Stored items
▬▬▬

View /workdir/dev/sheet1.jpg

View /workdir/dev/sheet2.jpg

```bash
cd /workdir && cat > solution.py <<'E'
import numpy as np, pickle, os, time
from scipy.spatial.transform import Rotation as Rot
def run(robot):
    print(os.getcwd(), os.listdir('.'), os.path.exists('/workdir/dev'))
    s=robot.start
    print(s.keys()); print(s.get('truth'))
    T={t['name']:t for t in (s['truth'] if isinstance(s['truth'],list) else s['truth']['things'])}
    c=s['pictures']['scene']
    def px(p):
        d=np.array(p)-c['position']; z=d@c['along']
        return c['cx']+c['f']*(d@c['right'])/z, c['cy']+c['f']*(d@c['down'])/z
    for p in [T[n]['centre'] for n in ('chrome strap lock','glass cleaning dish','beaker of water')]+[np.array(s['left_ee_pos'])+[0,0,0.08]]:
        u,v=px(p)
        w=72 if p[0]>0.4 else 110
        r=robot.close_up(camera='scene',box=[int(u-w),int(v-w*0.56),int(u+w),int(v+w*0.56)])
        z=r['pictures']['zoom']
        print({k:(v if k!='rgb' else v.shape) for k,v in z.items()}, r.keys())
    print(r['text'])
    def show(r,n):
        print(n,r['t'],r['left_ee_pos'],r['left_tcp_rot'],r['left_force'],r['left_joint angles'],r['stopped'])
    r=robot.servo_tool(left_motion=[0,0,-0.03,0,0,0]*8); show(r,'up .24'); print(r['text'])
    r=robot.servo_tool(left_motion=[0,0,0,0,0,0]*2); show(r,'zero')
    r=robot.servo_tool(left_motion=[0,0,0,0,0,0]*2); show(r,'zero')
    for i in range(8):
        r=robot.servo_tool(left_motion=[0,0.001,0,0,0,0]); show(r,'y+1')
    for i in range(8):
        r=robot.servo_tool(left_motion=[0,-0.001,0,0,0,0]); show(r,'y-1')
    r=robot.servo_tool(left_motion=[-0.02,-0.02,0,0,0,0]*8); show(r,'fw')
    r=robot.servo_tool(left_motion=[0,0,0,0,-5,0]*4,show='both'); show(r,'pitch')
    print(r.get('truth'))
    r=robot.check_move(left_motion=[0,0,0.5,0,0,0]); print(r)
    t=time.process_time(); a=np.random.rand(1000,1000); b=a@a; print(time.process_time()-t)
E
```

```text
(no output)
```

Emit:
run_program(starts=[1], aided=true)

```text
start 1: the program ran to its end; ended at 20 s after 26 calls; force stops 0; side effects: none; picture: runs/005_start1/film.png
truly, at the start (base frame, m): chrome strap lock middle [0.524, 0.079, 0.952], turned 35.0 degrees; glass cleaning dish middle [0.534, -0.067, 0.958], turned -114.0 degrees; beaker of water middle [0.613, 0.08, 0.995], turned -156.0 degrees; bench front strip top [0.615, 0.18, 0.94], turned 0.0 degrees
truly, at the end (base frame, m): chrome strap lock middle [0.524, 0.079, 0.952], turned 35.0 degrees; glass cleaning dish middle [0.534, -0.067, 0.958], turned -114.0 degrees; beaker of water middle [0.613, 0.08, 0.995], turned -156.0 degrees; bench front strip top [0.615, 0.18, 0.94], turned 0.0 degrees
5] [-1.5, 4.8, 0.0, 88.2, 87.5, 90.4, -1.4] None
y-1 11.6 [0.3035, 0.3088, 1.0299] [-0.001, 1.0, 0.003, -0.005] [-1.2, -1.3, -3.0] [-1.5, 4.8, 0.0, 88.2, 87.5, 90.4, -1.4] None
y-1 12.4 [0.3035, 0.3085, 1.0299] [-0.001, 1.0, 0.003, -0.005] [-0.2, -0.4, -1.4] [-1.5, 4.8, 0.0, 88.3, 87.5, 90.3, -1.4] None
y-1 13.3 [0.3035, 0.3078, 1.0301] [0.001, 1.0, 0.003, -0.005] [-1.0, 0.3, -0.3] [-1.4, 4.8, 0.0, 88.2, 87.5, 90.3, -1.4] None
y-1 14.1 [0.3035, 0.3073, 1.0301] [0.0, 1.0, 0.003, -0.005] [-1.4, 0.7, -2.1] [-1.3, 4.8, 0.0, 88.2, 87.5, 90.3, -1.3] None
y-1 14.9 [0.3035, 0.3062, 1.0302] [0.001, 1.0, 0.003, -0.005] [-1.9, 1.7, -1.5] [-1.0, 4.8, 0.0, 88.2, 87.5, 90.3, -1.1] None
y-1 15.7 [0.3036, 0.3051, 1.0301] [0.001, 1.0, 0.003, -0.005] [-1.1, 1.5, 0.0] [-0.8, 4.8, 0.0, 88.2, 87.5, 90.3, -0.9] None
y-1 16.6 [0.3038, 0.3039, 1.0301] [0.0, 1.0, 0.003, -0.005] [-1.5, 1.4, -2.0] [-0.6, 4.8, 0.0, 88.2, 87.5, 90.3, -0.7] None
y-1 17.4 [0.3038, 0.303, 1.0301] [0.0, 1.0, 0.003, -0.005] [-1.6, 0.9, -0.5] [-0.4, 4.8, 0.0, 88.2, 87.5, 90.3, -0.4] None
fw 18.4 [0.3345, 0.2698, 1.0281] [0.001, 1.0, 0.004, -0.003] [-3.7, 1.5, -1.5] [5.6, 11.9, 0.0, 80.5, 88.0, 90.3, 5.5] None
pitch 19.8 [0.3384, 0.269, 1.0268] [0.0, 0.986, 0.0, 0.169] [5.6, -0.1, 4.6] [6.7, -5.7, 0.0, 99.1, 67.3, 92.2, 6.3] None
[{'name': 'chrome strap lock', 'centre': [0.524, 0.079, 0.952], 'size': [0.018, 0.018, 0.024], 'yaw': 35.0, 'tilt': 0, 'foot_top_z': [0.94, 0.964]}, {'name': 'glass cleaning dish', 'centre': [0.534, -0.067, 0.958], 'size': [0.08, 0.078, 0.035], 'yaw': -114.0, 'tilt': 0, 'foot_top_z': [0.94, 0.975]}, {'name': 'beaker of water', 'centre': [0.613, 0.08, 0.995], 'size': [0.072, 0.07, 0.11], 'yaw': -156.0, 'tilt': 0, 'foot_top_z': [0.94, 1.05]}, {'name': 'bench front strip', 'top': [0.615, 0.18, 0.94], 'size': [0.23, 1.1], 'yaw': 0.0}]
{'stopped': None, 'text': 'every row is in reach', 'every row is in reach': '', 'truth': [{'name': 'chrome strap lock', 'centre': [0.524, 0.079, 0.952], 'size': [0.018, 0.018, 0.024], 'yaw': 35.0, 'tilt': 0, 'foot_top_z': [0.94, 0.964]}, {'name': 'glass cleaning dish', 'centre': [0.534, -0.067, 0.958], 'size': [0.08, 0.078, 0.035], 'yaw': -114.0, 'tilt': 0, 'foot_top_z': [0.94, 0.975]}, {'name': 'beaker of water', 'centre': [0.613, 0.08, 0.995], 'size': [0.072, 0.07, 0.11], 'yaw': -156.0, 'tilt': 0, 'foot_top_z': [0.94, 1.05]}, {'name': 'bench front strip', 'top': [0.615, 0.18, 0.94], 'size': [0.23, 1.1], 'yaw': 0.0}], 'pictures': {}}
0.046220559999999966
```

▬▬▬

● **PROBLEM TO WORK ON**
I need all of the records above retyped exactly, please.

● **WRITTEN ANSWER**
View /workdir/dev/sheet1.jpg

View /workdir/dev/sheet2.jpg

```bash
cd /workdir && cat > solution.py <<'E'
import numpy as np, pickle, os, time
from scipy.spatial.transform import Rotation as Rot
def run(robot):
    print(os.getcwd(), os.listdir('.'), os.path.exists('/workdir/dev'))
    s=robot.start
    print(s.keys()); print(s.get('truth'))
    T={t['name']:t for t in (s['truth'] if isinstance(s['truth'],list) else s['truth']['things'])}
    c=s['pictures']['scene']
    def px(p):
        d=np.array(p)-c['position']; z=d@c['along']
        return c['cx']+c['f']*(d@c['right'])/z, c['cy']+c['f']*(d@c['down'])/z
    for p in [T[n]['centre'] for n in ('chrome strap lock','glass cleaning dish','beaker of water')]+[np.array(s['left_ee_pos'])+[0,0,0.08]]:
        u,v=px(p)
        w=72 if p[0]>0.4 else 110
        r=robot.close_up(camera='scene',box=[int(u-w),int(v-w*0.56),int(u+w),int(v+w*0.56)])
        z=r['pictures']['zoom']
        print({k:(v if k!='rgb' else v.shape) for k,v in z.items()}, r.keys())
    print(r['text'])
    def show(r,n):
        print(n,r['t'],r['left_ee_pos'],r['left_tcp_rot'],r['left_force'],r['left_joint angles'],r['stopped'])
    r=robot.servo_tool(left_motion=[0,0,-0.03,0,0,0]*8); show(r,'up .24'); print(r['text'])
    r=robot.servo_tool(left_motion=[0,0,0,0,0,0]*2); show(r,'zero')
    r=robot.servo_tool(left_motion=[0,0,0,0,0,0]*2); show(r,'zero')
    for i in range(8):
        r=robot.servo_tool(left_motion=[0,0.001,0,0,0,0]); show(r,'y+1')
    for i in range(8):
        r=robot.servo_tool(left_motion=[0,-0.001,0,0,0,0]); show(r,'y-1')
    r=robot.servo_tool(left_motion=[-0.02,-0.02,0,0,0,0]*8); show(r,'fw')
    r=robot.servo_tool(left_motion=[0,0,0,0,-5,0]*4,show='both'); show(r,'pitch')
    print(r.get('truth'))
    r=robot.check_move(left_motion=[0,0,0.5,0,0,0]); print(r)
    t=time.process_time(); a=np.random.rand(1000,1000); b=a@a; print(time.process_time()-t)
E
```

```text
(no output)
```

Emit:
run_program(starts=[1], aided=true)

```text
start 1: the program ran to its end; ended at 20 s after 26 calls; force stops 0; side effects: none; picture: runs/005_start1/film.png
truly, at the start (base frame, m): chrome strap lock middle [0.524, 0.079, 0.952], turned 35.0 degrees; glass cleaning dish middle [0.534, -0.067, 0.958], turned -114.0 degrees; beaker of water middle [0.613, 0.08, 0.995], turned -156.0 degrees; bench front strip top [0.615, 0.18, 0.94], turned 0.0 degrees
truly, at the end (base frame, m): chrome strap lock middle [0.524, 0.079, 0.952], turned 35.0 degrees; glass cleaning dish middle [0.534, -0.067, 0.958], turned -114.0 degrees; beaker of water middle [0.613, 0.08, 0.995], turned -156.0 degrees; bench front strip top [0.615, 0.18, 0.94], turned 0.0 degrees
5] [-1.5, 4.8, 0.0, 88.2, 87.5, 90.4, -1.4] None
y-1 11.6 [0.3035, 0.3088, 1.0299] [-0.001, 1.0, 0.003, -0.005] [-1.2, -1.3, -3.0] [-1.5, 4.8, 0.0, 88.2, 87.5, 90.4, -1.4] None
y-1 12.4 [0.3035, 0.3085, 1.0299] [-0.001, 1.0, 0.003, -0.005] [-0.2, -0.4, -1.4] [-1.5, 4.8, 0.0, 88.3, 87.5, 90.3, -1.4] None
y-1 13.3 [0.3035, 0.3078, 1.0301] [0.001, 1.0, 0.003, -0.005] [-1.0, 0.3, -0.3] [-1.4, 4.8, 0.0, 88.2, 87.5, 90.3, -1.4] None
y-1 14.1 [0.3035, 0.3073, 1.0301] [0.0, 1.0, 0.003, -0.005] [-1.4, 0.7, -2.1] [-1.3, 4.8, 0.0, 88.2, 87.5, 90.3, -1.3] None
y-1 14.9 [0.3035, 0.3062, 1.0302] [0.001, 1.0, 0.003, -0.005] [-1.9, 1.7, -1.5] [-1.0, 4.8, 0.0, 88.2, 87.5, 90.3, -1.1] None
y-1 15.7 [0.3036, 0.3051, 1.0301] [0.001, 1.0, 0.003, -0.005] [-1.1, 1.5, 0.0] [-0.8, 4.8, 0.0, 88.2, 87.5, 90.3, -0.9] None
y-1 16.6 [0.3038, 0.3039, 1.0301] [0.0, 1.0, 0.003, -0.005] [-1.5, 1.4, -2.0] [-0.6, 4.8, 0.0, 88.2, 87.5, 90.3, -0.7] None
y-1 17.4 [0.3038, 0.303, 1.0301] [0.0, 1.0, 0.003, -0.005] [-1.6, 0.9, -0.5] [-0.4, 4.8, 0.0, 88.2, 87.5, 90.3, -0.4] None
fw 18.4 [0.3345, 0.2698, 1.0281] [0.001, 1.0, 0.004, -0.003] [-3.7, 1.5, -1.5] [5.6, 11.9, 0.0, 80.5, 88.0, 90.3, 5.5] None
pitch 19.8 [0.3384, 0.269, 1.0268] [0.0, 0.986, 0.0, 0.169] [5.6, -0.1, 4.6] [6.7, -5.7, 0.0, 99.1, 67.3, 92.2, 6.3] None
[{'name': 'chrome strap lock', 'centre': [0.524, 0.079, 0.952], 'size': [0.018, 0.018, 0.024], 'yaw': 35.0, 'tilt': 0, 'foot_top_z': [0.94, 0.964]}, {'name': 'glass cleaning dish', 'centre': [0.534, -0.067, 0.958], 'size': [0.08, 0.078, 0.035], 'yaw': -114.0, 'tilt': 0, 'foot_top_z': [0.94, 0.975]}, {'name': 'beaker of water', 'centre': [0.613, 0.08, 0.995], 'size': [0.072, 0.07, 0.11], 'yaw': -156.0, 'tilt': 0, 'foot_top_z': [0.94, 1.05]}, {'name': 'bench front strip', 'top': [0.615, 0.18, 0.94], 'size': [0.23, 1.1], 'yaw': 0.0}]
{'stopped': None, 'text': 'every row is in reach', 'every row is in reach': '', 'truth': [{'name': 'chrome strap lock', 'centre': [0.524, 0.079, 0.952], 'size': [0.018, 0.018, 0.024], 'yaw': 35.0, 'tilt': 0, 'foot_top_z': [0.94, 0.964]}, {'name': 'glass cleaning dish', 'centre': [0.534, -0.067, 0.958], 'size': [0.08, 0.078, 0.035], 'yaw': -114.0, 'tilt': 0, 'foot_top_z': [0.94, 0.975]}, {'name': 'beaker of water', 'centre': [0.613, 0.08, 0.995], 'size': [0.072, 0.07, 0.11], 'yaw': -156.0, 'tilt': 0, 'foot_top_z': [0.94, 1.05]}, {'name': 'bench front strip', 'top': [0.615, 0.18, 0.94], 'size': [0.23, 1.1], 'yaw': 0.0}], 'pictures': {}}
0.046220559999999966
```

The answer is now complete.